Much For Who(m)

The challenge of the modern thinker is not what to say, but where to say it. We have at our disposal in infinite number of digital outlets; a rampantly increasing number of human hearers; every possible medium DIY.

We can cherry-pick the audience; cherry-pick our degree of control over the audience; target our ideas to 358 carefully selected individuals dispersed around the globe, or shout across the grocery store at the top of our lungs; nail a poster on a telephone pole or hide out on some exclusive online porch.

We can insist on sense, or on nonsense; soothe or anger, or ignore; we can pretend any part of the world doesn’t exist, with our messages, and who is to say that it does? Someone else.

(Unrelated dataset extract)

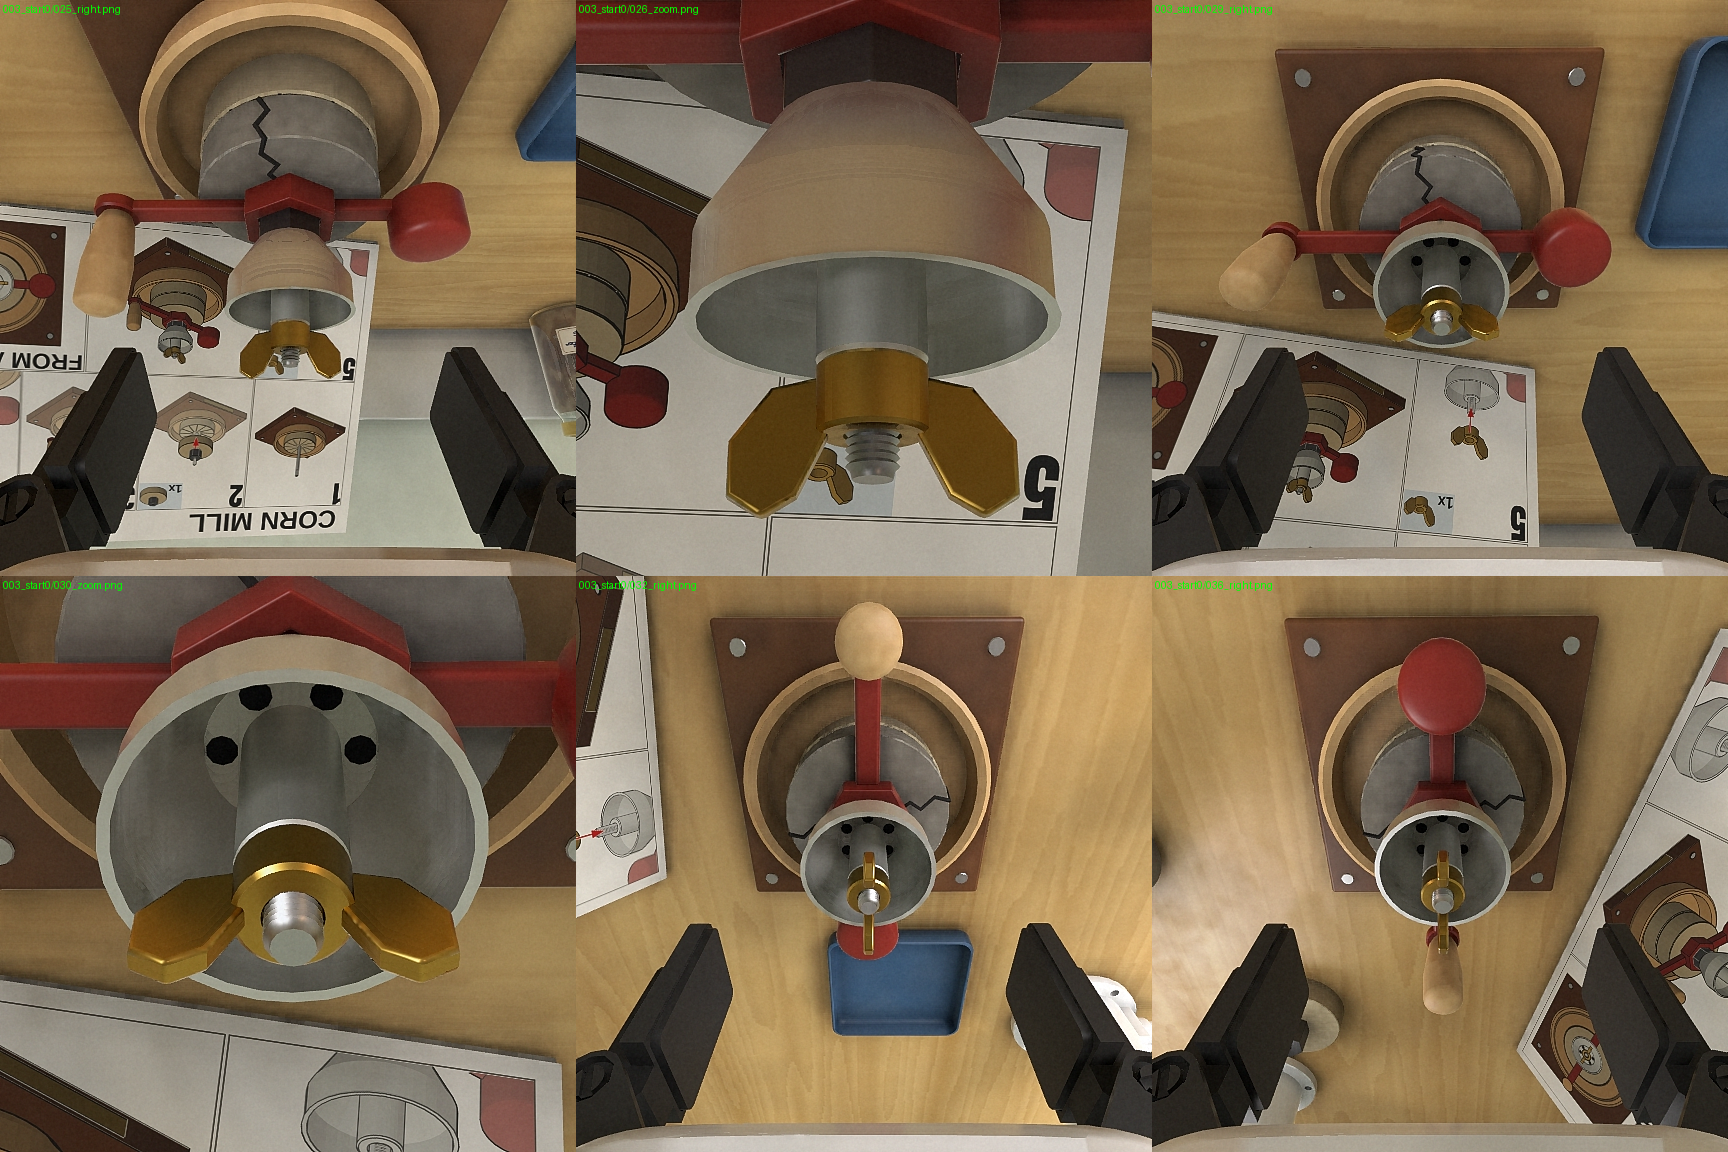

Communication and sorting are not the same thing, but so much of communication is sorting that it is hard to tell the difference. Wellsprings we are, unflinchingly beautiful; our ideas rise up like oil through a many-armed golden lamp. Some evaporate, unnoticed; others we watch burn; some of these we call to someone’s attention. Our primary mechanism for achieving any goal is choosing which rivulet to ignite–the wellspring being unquestionable, constant–which flame to shield with our hand, or hands; and which eyes, with what knowledge behind them, to send it flickering in.

 

 

*I apologize for both the word “rivulet” and the word “ignite,” and apologize again for using them so close together.